Besonders die zweite Hälfte des Films ist sehr düster und atmosphärisch gehalten. Auf dem gesamten Raumschiff scheint es kein Licht zu geben. Die Lage spitzt sich immer weiter zu, als jeder der Besatzungsmitglieder mit Pirx einzeln Kontakt aufnimmt und widersprüchliche Aussagen über die jeweils Anderen fällt. Auch ein (ziemlich psychedelisch anmutendes) Drohvideo tut sein Übriges und schürt die Ängste zusätzlich. Beim Finale des Films lässt sich eine Katastrophe, welche absichtlich von einem Nicht-Linearen verursacht wurde um die Menschen auszuschalten und selbst als bester überlebender Pilot dazustehen, in letzter Sekunde noch verhindern. In einer abschließenden Verhandlung werden die genaueren Umstände des Vorgangs erläutert, wobei sich die Handlungsstränge auf filmischer Ebene hier überlagern. Insgesamt wirkt der Film sehr modern, was zu großen Teilen sicher auch der erstklassigen Kameraarbeit zu verschulden ist. Diese fängt das Geschehen nämlich mit sehr nervösen Fahrten und hektischen Nahaufnahmen perfekt ein.
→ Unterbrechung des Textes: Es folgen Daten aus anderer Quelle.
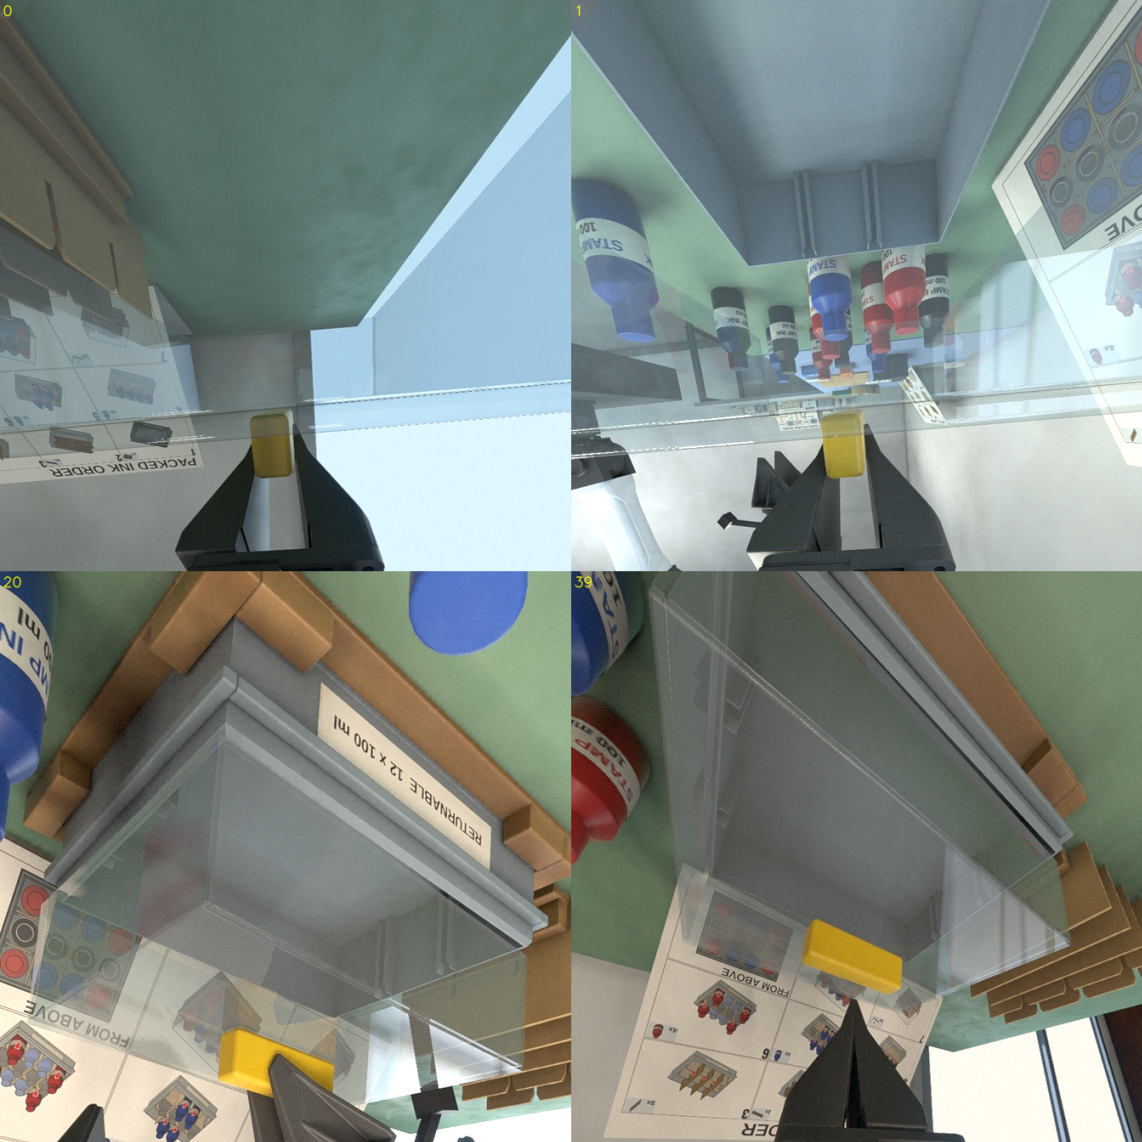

Testflug zum Saturn basiert auf der Kurzgeschichte "Die Verhandlung" von
Stanisław Lem zu der sich weitere Erzählungen rund um die Figur des Piloten Pirx reihen. Da ich die Buchvorlage leider nicht kenne, kann ich den Film nur für sich bewerten. Diese Bewertung fällt allerdings äußerst positiv aus. Die DVD selbst habe ich schon seit geraumer Zeit gesucht, doch war sie leider nirgends für einen humanen Preis aufzutreiben. Wie der Zufall es so wollte, stolperte ich dann unverhofft in "Andere Welten" in Hamburg über die Scheibe und griff auch gleich zu. Meine durch die lange Wartezeit angestauten, recht hohen Erwartungen konnte der Film vollends erfüllen. Wer auch nur bruchstückweise mit osteuropäischen Science-Fiction etwas anfangen kann, wird sich hier sehr wohl fühlen.
Eine gesonderte Erwähnung verdient die Diskoszene. Das ist wohl mit die dudeligste Dudelmusik die ich je gehört habe. Brüste gibt's auch noch!